Kill the Police Bill!

by New Worker correspondent

UNDER the guidance of Home Secretary Priti Patel one of Boris Johnson’s flagship pieces of legislation, the Police, Crime, Sentencing and Courts Bill has stirred up opposition on both the streets and even in some unexpected quarters in the House of Commons.

The controversial measure places new restrictions on the right to protest. This involves giving the police powers to set start and finish times, noise limits, and even more controversially restrict protests which are deemed to be a nuisance.
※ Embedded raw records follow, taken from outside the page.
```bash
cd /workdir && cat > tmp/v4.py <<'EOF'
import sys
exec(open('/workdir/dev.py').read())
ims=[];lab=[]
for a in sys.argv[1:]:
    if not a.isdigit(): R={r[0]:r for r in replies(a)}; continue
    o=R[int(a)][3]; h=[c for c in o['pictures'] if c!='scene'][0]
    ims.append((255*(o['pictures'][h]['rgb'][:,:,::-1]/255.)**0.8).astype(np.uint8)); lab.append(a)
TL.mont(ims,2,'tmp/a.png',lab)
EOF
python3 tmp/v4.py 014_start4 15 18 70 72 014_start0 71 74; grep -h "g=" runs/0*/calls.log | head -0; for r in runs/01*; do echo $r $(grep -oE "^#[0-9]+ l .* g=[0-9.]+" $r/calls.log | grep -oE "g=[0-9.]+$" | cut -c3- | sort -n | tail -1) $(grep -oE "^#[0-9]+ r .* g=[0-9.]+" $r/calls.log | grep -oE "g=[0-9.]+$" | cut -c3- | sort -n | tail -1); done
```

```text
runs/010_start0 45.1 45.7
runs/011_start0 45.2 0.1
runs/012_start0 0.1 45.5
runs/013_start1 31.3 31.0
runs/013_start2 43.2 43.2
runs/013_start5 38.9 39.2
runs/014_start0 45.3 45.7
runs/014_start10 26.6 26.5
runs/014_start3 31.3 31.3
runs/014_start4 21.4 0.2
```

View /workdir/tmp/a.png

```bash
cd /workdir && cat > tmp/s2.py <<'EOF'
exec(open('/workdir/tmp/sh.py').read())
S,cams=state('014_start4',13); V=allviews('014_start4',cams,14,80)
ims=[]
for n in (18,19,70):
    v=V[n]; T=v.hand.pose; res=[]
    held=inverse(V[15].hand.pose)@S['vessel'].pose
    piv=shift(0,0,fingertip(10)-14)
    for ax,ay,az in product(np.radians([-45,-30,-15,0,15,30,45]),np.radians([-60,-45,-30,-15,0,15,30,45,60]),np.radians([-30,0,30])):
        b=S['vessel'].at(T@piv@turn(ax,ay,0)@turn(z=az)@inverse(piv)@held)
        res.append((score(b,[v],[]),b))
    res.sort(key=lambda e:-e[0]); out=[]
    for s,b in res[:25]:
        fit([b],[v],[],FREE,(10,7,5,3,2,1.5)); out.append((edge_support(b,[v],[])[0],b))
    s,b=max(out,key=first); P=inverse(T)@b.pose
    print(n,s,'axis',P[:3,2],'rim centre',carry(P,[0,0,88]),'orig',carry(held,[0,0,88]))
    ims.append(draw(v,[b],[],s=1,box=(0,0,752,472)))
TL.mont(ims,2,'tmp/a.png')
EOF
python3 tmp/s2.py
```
As a bonus the police will have the discretion to decide what qualifies as breaches of the law, and those convicted of breaches can get up to £2,500 fines, or even 10 years in prison should they do something very serious such as damaging a statue. That is more than rapists get.

variety

Unsurprisingly, the legislation has garnered criticism from a variety of opposition parties. The Labour Party is voting against the measure in Parliament. At the same time leader Sir Keir Starmer, who strongly denounced the actions of the police at the Clapham Common vigil took a time to denounce the protests in Bristol which saw a police station have its windows broken and police cars made ready for the scrap yard.

Starmer was clearly not looking to win the Anarchist vote when he said “Looking at the images last night, looking at the images again this morning, inexcusable, completely unacceptable and I hope that the perpetrators are identified and prosecuted where that’s appropriate”.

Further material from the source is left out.